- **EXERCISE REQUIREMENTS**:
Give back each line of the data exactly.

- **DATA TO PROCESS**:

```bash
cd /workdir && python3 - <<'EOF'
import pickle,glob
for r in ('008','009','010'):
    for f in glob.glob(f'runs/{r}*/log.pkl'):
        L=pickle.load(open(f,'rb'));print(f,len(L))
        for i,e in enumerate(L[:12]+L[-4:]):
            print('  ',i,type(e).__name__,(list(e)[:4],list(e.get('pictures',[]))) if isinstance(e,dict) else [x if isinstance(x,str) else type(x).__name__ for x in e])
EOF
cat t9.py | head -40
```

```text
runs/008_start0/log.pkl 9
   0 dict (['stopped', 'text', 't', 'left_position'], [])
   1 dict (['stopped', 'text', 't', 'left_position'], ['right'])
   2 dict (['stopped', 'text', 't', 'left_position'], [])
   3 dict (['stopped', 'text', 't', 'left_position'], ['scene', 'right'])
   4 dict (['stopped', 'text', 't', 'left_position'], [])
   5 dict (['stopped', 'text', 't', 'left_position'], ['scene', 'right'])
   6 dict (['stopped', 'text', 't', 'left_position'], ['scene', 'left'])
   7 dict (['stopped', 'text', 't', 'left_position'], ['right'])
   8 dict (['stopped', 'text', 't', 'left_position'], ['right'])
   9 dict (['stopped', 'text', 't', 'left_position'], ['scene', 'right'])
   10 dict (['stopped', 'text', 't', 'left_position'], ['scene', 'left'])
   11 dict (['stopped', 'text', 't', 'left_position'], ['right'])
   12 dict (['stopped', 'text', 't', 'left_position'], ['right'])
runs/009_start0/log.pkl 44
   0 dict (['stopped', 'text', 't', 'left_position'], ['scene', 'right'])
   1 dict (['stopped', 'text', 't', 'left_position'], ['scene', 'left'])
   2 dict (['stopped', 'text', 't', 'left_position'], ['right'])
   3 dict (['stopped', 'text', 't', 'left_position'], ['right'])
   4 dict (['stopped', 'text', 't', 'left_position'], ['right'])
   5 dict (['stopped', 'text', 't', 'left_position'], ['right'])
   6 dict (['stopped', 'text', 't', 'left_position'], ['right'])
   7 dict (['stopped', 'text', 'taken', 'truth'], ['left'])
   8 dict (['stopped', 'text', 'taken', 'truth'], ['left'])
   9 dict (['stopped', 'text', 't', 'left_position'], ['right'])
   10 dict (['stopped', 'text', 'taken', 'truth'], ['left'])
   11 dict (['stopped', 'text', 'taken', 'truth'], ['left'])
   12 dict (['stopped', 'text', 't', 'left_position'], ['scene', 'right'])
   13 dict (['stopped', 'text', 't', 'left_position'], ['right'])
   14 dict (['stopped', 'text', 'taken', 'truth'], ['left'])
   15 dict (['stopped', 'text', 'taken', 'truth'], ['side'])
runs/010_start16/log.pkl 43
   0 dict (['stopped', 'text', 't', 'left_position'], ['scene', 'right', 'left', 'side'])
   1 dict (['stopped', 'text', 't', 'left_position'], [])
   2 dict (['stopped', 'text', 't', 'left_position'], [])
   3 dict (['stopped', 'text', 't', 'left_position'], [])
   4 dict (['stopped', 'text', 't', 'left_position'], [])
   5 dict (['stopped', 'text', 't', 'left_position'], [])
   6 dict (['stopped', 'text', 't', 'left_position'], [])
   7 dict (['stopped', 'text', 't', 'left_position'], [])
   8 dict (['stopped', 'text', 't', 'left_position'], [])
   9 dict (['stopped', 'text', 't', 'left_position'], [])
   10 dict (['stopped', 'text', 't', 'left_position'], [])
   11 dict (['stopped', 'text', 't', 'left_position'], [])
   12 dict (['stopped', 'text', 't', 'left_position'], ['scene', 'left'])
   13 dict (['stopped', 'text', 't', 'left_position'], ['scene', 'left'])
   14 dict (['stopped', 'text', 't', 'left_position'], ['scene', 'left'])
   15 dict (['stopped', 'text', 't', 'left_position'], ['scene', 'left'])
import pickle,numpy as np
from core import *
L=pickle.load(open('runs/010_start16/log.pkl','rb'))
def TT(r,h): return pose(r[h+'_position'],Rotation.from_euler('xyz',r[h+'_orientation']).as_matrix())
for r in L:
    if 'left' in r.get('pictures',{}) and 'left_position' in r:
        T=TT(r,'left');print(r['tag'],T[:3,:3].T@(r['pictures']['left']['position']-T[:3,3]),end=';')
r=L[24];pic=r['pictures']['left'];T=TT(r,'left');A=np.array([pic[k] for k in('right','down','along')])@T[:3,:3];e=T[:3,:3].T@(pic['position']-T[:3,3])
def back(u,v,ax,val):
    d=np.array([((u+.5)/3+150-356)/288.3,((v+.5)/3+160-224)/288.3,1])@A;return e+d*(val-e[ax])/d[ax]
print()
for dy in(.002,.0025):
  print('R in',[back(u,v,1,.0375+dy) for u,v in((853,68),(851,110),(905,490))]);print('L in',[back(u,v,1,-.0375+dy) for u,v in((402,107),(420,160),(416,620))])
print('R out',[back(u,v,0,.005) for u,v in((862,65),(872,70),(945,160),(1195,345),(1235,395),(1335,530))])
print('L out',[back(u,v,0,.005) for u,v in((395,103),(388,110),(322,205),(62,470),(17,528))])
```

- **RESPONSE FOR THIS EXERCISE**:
```bash
cd /workdir && python3 - <<'EOF'
import pickle,glob
for r in ('008','009','010'):
    for f in glob.glob(f'runs/{r}*/log.pkl'):
        L=pickle.load(open(f,'rb'));print(f,len(L))
        for i,e in enumerate(L[:12]+L[-4:]):
            print('  ',i,type(e).__name__,(list(e)[:4],list(e.get('pictures',[]))) if isinstance(e,dict) else [x if isinstance(x,str) else type(x).__name__ for x in e])
EOF
cat t9.py | head -40
```

```text
runs/008_start0/log.pkl 9
   0 dict (['stopped', 'text', 't', 'left_position'], [])
   1 dict (['stopped', 'text', 't', 'left_position'], ['right'])
   2 dict (['stopped', 'text', 't', 'left_position'], [])
   3 dict (['stopped', 'text', 't', 'left_position'], ['scene', 'right'])
   4 dict (['stopped', 'text', 't', 'left_position'], [])
   5 dict (['stopped', 'text', 't', 'left_position'], ['scene', 'right'])
   6 dict (['stopped', 'text', 't', 'left_position'], ['scene', 'left'])
   7 dict (['stopped', 'text', 't', 'left_position'], ['right'])
   8 dict (['stopped', 'text', 't', 'left_position'], ['right'])
   9 dict (['stopped', 'text', 't', 'left_position'], ['scene', 'right'])
   10 dict (['stopped', 'text', 't', 'left_position'], ['scene', 'left'])
   11 dict (['stopped', 'text', 't', 'left_position'], ['right'])
   12 dict (['stopped', 'text', 't', 'left_position'], ['right'])
runs/009_start0/log.pkl 44
   0 dict (['stopped', 'text', 't', 'left_position'], ['scene', 'right'])
   1 dict (['stopped', 'text', 't', 'left_position'], ['scene', 'left'])
   2 dict (['stopped', 'text', 't', 'left_position'], ['right'])
   3 dict (['stopped', 'text', 't', 'left_position'], ['right'])
   4 dict (['stopped', 'text', 't', 'left_position'], ['right'])
   5 dict (['stopped', 'text', 't', 'left_position'], ['right'])
   6 dict (['stopped', 'text', 't', 'left_position'], ['right'])
   7 dict (['stopped', 'text', 'taken', 'truth'], ['left'])
   8 dict (['stopped', 'text', 'taken', 'truth'], ['left'])
   9 dict (['stopped', 'text', 't', 'left_position'], ['right'])
   10 dict (['stopped', 'text', 'taken', 'truth'], ['left'])
   11 dict (['stopped', 'text', 'taken', 'truth'], ['left'])
   12 dict (['stopped', 'text', 't', 'left_position'], ['scene', 'right'])
   13 dict (['stopped', 'text', 't', 'left_position'], ['right'])
   14 dict (['stopped', 'text', 'taken', 'truth'], ['left'])
   15 dict (['stopped', 'text', 'taken', 'truth'], ['side'])
runs/010_start16/log.pkl 43
   0 dict (['stopped', 'text', 't', 'left_position'], ['scene', 'right', 'left', 'side'])
   1 dict (['stopped', 'text', 't', 'left_position'], [])
   2 dict (['stopped', 'text', 't', 'left_position'], [])
   3 dict (['stopped', 'text', 't', 'left_position'], [])
   4 dict (['stopped', 'text', 't', 'left_position'], [])
   5 dict (['stopped', 'text', 't', 'left_position'], [])
   6 dict (['stopped', 'text', 't', 'left_position'], [])
   7 dict (['stopped', 'text', 't', 'left_position'], [])
   8 dict (['stopped', 'text', 't', 'left_position'], [])
   9 dict (['stopped', 'text', 't', 'left_position'], [])
   10 dict (['stopped', 'text', 't', 'left_position'], [])
   11 dict (['stopped', 'text', 't', 'left_position'], [])
   12 dict (['stopped', 'text', 't', 'left_position'], ['scene', 'left'])
   13 dict (['stopped', 'text', 't', 'left_position'], ['scene', 'left'])
   14 dict (['stopped', 'text', 't', 'left_position'], ['scene', 'left'])
   15 dict (['stopped', 'text', 't', 'left_position'], ['scene', 'left'])
import pickle,numpy as np
from core import *
L=pickle.load(open('runs/010_start16/log.pkl','rb'))
def TT(r,h): return pose(r[h+'_position'],Rotation.from_euler('xyz',r[h+'_orientation']).as_matrix())
for r in L:
    if 'left' in r.get('pictures',{}) and 'left_position' in r:
        T=TT(r,'left');print(r['tag'],T[:3,:3].T@(r['pictures']['left']['position']-T[:3,3]),end=';')
r=L[24];pic=r['pictures']['left'];T=TT(r,'left');A=np.array([pic[k] for k in('right','down','along')])@T[:3,:3];e=T[:3,:3].T@(pic['position']-T[:3,3])
def back(u,v,ax,val):
    d=np.array([((u+.5)/3+150-356)/288.3,((v+.5)/3+160-224)/288.3,1])@A;return e+d*(val-e[ax])/d[ax]
print()
for dy in(.002,.0025):
  print('R in',[back(u,v,1,.0375+dy) for u,v in((853,68),(851,110),(905,490))]);print('L in',[back(u,v,1,-.0375+dy) for u,v in((402,107),(420,160),(416,620))])
print('R out',[back(u,v,0,.005) for u,v in((862,65),(872,70),(945,160),(1195,345),(1235,395),(1335,530))])
print('L out',[back(u,v,0,.005) for u,v in((395,103),(388,110),(322,205),(62,470),(17,528))])
```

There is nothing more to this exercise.